Koninklijke Philips N.V. v. Google LLC et al., Appeal No. 2019-1177 (Fed. Cir., January 30, 2020).
Google filed an IPR against Philips’ patent relating to a method of forming a media presentation on a client device from multiple related files. Google’s IPR petition presented two grounds of unpatentability (anticipation and obviousness) based upon the SMIL 1.0 reference supported by general knowledge in the art regarding distributed media presentations, referred to as pipelining. The general knowledge in the art was supported an expert declaration and the Hua reference, although Hua was not made part of a combination with SMIL 1.0 by Google.
The PTAB instituted on both of Google’s grounds, and a third ground developed by the PTAB, namely SMIL 1.0 in view of Hua. Following the trial, the PTAB determined that the patent was not anticipated, but was obvious over SMIL 1.0 (Google ground) and SMIL 1.0 in view of Hua (PTAB ground). Philips appealed.
First, the Federal Circuit ruled that the PTAB erred in advancing a ground (SMIL 1.0 in view of Hua) that was not set forth in Google’s IPR petition.
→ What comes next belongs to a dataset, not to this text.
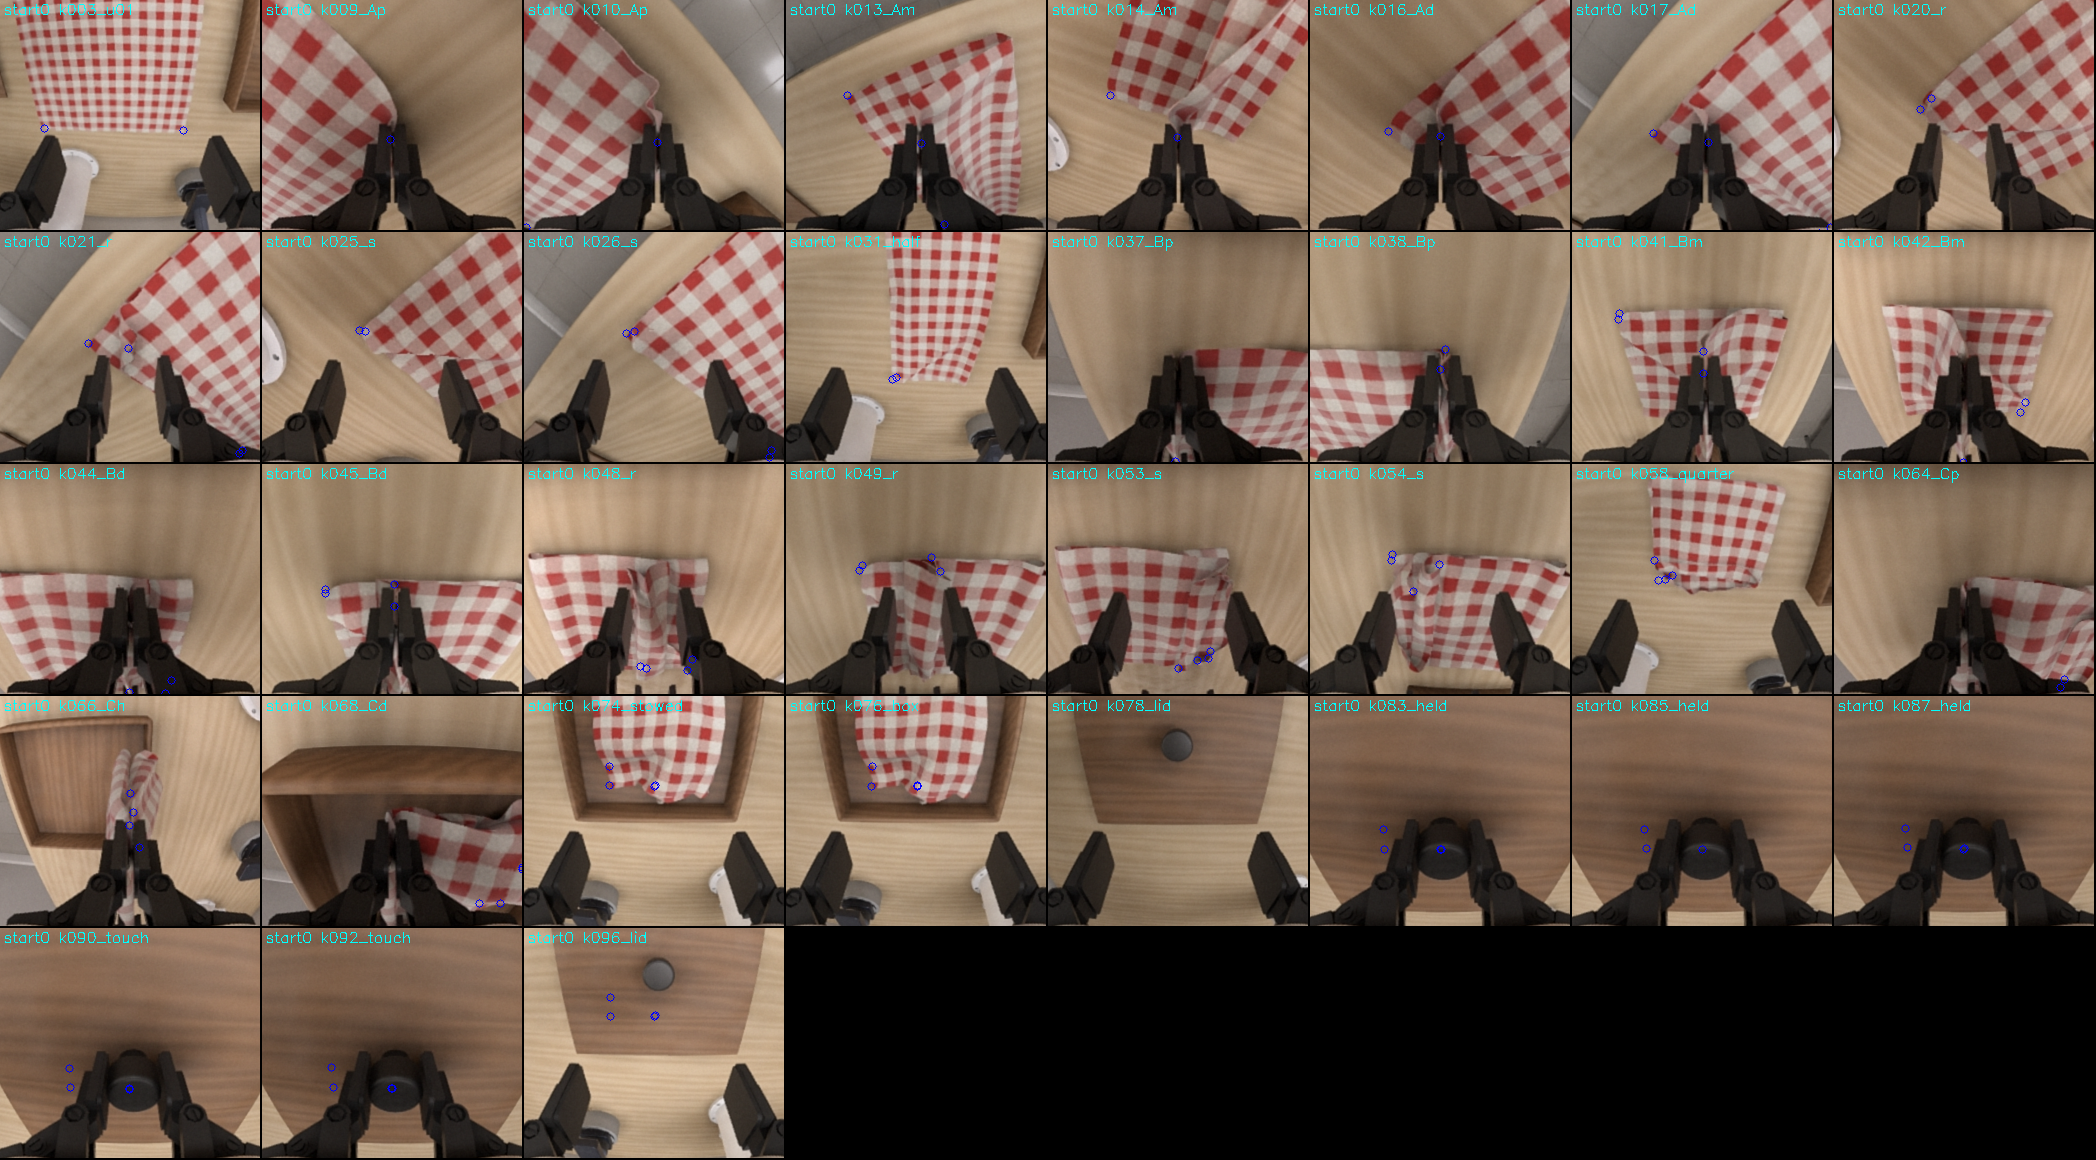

Turning to Google’s obviousness ground (SMIL 1.0 and general knowledge supported by Hua), the Federal Circuit determined that the PTAB “relied upon an expert declaration, which was corroborated by Hua, in concluding that pipelining was not only in the prior art, but also within the general knowledge of the skilled artisan.” Slip op. at 13. The Federal Circuit further noted that Philips offered no evidence to rebut Google’s position that the skilled artisan knew about pipelining. The PTAB’s obviousness judgment based on Google’s obviousness ground was affirmed.